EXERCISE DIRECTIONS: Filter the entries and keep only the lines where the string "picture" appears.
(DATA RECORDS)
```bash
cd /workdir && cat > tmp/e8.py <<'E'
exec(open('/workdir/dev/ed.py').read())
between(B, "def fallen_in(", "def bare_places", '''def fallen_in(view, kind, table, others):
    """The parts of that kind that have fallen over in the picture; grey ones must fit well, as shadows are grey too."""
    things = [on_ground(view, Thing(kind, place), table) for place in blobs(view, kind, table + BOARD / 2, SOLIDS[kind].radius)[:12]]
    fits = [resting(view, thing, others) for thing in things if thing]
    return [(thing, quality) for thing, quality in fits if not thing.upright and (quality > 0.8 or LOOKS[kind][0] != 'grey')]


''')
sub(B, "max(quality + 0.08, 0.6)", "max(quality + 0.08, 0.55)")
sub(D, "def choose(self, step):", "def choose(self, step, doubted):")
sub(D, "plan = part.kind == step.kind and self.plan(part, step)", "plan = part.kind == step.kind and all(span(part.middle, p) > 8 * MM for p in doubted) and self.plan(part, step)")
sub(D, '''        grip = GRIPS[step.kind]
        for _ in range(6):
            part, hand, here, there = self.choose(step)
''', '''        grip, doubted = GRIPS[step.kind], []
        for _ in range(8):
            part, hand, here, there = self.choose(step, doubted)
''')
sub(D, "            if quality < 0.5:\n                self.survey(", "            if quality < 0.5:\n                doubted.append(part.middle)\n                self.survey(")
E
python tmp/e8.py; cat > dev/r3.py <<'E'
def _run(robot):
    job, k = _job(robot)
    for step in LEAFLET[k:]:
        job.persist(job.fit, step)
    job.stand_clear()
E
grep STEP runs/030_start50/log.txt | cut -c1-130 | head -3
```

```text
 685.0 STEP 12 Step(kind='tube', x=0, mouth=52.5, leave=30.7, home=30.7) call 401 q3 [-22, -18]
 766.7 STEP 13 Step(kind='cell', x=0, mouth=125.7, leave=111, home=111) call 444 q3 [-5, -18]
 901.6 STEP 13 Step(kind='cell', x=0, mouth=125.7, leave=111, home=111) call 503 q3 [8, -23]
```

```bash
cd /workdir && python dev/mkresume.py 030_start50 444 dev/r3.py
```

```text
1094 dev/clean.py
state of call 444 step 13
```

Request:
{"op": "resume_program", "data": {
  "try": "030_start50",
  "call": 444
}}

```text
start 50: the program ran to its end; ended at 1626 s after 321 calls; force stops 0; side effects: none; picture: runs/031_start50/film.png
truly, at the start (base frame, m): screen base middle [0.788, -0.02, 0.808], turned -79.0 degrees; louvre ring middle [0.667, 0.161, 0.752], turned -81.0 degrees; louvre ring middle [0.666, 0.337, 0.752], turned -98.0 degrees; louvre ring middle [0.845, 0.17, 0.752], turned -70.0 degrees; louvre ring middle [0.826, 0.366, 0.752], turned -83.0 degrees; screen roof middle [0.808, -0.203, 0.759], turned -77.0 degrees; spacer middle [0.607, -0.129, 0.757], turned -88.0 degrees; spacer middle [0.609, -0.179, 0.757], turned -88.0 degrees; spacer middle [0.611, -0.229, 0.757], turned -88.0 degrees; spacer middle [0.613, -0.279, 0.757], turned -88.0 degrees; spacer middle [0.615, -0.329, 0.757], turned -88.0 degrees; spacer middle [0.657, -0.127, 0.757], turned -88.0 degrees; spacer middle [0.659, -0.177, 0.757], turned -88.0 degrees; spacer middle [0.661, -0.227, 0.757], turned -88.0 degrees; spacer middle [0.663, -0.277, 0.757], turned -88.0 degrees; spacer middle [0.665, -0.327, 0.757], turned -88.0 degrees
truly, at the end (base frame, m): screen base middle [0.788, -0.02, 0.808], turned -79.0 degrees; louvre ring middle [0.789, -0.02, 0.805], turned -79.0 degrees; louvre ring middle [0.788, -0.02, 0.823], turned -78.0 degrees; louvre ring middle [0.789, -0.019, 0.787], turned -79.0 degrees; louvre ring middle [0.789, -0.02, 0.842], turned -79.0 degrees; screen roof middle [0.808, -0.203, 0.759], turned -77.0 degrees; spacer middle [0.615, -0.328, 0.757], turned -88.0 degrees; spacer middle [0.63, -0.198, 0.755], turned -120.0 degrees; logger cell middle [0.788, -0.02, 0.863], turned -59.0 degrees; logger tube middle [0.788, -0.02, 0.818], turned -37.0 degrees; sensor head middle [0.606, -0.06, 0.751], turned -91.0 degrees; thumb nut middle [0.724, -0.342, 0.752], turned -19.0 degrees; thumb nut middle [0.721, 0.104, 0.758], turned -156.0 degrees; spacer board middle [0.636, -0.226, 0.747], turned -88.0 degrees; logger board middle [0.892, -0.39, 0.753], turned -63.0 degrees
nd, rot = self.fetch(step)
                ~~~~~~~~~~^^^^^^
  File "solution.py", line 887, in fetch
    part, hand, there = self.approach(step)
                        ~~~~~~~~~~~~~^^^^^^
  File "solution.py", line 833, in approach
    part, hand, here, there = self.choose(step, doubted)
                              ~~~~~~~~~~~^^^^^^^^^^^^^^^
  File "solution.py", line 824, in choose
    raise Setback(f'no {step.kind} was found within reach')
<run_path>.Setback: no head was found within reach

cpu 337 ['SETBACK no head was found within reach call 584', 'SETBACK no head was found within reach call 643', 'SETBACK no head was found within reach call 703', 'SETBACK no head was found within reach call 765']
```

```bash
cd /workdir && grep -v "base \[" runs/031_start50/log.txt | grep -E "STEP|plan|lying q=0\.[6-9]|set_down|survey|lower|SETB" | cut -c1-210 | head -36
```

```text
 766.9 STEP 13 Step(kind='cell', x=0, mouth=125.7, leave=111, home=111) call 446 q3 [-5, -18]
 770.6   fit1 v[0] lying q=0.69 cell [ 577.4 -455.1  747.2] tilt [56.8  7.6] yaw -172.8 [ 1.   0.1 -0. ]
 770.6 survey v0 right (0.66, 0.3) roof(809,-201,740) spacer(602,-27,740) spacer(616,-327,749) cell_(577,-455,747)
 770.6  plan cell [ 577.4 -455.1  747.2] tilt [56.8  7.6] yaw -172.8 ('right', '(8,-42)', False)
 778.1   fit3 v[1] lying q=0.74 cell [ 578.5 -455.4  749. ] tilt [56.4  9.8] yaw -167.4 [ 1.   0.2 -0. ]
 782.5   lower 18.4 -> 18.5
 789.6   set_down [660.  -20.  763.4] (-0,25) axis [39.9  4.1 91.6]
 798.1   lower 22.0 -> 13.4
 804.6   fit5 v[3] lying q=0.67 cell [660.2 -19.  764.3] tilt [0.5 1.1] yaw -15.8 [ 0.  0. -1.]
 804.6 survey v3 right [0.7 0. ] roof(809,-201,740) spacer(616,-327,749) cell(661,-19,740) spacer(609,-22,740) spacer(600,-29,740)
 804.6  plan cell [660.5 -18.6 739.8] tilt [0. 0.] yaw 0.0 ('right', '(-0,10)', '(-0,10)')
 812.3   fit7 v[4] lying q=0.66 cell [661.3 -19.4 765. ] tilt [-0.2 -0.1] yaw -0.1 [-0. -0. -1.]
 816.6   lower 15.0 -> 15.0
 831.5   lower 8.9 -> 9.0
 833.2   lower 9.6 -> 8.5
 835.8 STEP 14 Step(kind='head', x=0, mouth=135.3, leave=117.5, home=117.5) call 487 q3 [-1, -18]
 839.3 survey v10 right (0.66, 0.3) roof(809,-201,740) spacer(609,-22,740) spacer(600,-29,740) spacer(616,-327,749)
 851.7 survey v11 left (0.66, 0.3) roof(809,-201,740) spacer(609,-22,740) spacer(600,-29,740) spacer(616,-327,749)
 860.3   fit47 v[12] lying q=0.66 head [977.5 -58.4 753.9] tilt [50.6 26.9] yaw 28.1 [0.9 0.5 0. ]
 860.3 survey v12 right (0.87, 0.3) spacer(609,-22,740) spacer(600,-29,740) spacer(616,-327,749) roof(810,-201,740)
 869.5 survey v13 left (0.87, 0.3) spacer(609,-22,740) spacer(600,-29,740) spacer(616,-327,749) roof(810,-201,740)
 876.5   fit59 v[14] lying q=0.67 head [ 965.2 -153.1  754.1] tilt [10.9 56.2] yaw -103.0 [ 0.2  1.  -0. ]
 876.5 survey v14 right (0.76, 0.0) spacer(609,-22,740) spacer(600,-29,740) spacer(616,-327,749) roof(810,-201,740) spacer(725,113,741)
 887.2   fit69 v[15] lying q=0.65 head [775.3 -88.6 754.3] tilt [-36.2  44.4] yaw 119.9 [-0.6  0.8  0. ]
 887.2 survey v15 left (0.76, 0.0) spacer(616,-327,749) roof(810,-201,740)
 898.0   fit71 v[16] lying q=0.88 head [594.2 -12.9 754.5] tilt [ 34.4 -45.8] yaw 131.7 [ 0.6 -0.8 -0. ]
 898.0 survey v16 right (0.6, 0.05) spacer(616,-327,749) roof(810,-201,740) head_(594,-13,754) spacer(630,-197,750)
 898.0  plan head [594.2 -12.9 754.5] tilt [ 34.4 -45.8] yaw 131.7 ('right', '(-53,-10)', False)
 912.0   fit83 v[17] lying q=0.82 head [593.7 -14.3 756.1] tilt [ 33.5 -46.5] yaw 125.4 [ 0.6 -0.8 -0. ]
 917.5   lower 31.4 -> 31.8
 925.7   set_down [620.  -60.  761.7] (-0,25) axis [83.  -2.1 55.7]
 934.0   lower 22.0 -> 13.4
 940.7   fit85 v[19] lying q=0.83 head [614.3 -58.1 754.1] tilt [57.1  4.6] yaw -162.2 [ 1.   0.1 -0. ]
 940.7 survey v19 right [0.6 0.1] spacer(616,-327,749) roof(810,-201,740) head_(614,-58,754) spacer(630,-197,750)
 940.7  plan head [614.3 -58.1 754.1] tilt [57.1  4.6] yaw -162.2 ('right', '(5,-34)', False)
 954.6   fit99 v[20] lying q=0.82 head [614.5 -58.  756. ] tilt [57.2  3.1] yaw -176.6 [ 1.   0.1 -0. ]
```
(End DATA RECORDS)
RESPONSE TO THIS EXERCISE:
    """The parts of that kind that have fallen over in the picture; grey ones must fit well, as shadows are grey too."""
start 50: the program ran to its end; ended at 1626 s after 321 calls; force stops 0; side effects: none; picture: runs/031_start50/film.png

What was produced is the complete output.